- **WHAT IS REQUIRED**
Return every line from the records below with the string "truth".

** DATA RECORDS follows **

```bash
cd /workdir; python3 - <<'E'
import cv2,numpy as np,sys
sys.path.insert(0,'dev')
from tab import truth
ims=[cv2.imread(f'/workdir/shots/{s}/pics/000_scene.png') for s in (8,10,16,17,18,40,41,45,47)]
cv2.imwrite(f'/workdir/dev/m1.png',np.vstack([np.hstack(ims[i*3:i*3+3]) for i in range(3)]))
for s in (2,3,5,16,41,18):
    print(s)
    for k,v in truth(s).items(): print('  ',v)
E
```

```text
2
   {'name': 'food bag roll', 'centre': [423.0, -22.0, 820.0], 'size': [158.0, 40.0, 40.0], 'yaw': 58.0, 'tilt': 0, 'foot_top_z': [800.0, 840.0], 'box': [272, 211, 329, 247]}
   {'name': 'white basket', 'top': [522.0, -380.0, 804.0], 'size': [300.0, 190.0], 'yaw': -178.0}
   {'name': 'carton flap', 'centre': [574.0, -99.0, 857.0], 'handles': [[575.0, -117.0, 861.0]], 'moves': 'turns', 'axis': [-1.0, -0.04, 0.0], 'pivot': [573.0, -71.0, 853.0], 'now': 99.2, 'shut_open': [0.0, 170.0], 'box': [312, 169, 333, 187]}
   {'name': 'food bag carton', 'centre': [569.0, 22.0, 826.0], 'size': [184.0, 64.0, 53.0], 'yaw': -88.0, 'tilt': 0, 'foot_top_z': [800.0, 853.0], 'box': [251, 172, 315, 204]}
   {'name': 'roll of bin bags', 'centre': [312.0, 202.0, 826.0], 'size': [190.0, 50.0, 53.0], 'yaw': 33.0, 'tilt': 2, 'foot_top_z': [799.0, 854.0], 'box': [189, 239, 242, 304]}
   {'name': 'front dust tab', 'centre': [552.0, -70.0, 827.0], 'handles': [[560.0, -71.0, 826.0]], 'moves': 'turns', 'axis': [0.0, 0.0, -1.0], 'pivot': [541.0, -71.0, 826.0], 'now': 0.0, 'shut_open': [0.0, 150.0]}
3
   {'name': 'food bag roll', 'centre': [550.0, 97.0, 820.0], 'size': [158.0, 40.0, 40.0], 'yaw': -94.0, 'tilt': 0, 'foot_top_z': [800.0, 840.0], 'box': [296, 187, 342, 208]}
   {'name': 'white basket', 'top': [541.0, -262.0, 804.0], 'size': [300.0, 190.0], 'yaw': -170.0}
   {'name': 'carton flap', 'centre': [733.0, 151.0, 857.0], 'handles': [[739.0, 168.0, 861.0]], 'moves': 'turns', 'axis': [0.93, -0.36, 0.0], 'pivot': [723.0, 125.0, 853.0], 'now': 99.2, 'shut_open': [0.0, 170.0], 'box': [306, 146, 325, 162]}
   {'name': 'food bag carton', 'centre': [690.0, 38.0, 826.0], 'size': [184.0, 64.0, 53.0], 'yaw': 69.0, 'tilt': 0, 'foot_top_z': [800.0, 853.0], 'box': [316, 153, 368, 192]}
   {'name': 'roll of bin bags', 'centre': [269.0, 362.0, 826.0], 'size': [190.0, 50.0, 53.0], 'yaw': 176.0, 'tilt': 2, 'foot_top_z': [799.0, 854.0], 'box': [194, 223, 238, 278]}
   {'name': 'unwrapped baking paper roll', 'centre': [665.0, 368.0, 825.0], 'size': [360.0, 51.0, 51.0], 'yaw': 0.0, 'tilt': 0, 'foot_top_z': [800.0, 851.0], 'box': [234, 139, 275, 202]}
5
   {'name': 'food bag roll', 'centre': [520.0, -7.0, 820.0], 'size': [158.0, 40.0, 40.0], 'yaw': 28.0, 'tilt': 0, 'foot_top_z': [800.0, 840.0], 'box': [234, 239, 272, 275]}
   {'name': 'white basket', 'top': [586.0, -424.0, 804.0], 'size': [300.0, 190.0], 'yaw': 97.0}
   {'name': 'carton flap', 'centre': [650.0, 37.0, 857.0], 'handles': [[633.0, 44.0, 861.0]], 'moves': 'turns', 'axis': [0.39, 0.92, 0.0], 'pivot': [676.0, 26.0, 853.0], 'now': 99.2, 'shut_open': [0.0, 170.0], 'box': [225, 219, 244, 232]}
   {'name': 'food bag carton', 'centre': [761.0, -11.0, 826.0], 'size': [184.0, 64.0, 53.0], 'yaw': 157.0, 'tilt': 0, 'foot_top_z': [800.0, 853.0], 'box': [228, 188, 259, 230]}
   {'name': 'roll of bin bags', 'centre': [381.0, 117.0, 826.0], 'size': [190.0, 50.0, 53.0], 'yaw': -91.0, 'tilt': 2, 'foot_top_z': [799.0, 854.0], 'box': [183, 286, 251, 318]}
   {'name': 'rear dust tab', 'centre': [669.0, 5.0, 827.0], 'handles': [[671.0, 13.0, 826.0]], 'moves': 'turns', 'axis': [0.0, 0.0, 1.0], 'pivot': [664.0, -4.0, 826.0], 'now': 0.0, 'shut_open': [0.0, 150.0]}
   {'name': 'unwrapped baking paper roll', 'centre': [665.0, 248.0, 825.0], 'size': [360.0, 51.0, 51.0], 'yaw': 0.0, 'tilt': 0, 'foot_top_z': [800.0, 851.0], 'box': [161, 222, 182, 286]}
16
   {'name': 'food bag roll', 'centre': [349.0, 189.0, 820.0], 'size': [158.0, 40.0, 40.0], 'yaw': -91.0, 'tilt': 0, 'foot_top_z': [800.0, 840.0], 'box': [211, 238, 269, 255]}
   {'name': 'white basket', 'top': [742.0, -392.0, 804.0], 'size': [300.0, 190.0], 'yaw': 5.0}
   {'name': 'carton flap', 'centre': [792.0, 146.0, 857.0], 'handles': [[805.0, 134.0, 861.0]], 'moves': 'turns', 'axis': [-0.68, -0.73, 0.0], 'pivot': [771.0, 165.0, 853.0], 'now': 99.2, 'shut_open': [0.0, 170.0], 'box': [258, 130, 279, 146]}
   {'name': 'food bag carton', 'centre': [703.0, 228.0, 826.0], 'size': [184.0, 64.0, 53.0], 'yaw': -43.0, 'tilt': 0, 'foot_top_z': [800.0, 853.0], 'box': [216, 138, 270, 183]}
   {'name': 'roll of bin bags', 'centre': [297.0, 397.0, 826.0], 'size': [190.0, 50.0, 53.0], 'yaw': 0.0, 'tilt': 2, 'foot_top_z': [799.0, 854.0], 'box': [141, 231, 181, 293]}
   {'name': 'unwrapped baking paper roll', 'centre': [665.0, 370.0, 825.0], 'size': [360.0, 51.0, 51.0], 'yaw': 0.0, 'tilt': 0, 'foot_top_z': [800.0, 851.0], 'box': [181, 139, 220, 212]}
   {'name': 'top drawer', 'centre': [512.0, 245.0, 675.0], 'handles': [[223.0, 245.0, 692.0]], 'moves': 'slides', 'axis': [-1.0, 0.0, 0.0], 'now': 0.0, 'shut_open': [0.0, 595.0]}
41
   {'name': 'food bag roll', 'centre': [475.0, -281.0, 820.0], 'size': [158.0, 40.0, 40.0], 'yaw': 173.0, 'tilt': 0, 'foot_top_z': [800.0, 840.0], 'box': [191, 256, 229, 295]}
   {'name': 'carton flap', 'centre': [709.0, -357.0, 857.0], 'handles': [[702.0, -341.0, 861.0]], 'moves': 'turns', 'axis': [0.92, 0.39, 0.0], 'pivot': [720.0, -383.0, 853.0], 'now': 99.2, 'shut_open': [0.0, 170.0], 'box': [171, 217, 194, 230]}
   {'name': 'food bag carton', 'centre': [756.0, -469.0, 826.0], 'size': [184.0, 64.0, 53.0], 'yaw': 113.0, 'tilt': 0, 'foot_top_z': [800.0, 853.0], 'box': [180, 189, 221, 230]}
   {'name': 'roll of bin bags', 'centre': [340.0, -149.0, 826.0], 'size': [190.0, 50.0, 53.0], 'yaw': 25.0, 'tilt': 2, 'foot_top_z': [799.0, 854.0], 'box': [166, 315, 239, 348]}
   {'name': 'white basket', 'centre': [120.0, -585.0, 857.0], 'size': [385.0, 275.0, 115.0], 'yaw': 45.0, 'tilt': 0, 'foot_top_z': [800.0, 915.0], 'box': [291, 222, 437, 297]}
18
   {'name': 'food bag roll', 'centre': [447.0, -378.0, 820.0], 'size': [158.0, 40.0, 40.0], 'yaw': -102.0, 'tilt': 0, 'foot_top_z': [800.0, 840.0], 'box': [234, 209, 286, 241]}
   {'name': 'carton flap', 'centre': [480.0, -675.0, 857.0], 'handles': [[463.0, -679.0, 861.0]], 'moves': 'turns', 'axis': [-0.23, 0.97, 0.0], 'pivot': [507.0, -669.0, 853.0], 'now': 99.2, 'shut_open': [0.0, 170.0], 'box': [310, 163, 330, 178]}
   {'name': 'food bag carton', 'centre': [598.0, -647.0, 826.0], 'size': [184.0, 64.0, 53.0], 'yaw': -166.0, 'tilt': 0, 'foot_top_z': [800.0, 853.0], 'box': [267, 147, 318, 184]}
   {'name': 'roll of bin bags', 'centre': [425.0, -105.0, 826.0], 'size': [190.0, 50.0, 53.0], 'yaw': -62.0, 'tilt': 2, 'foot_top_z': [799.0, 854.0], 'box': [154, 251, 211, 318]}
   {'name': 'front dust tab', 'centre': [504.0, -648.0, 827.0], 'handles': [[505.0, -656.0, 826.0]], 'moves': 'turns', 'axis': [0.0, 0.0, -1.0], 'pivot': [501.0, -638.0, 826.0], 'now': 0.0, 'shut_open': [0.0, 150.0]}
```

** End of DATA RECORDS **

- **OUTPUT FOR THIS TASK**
from tab import truth
    for k,v in truth(s).items(): print('  ',v)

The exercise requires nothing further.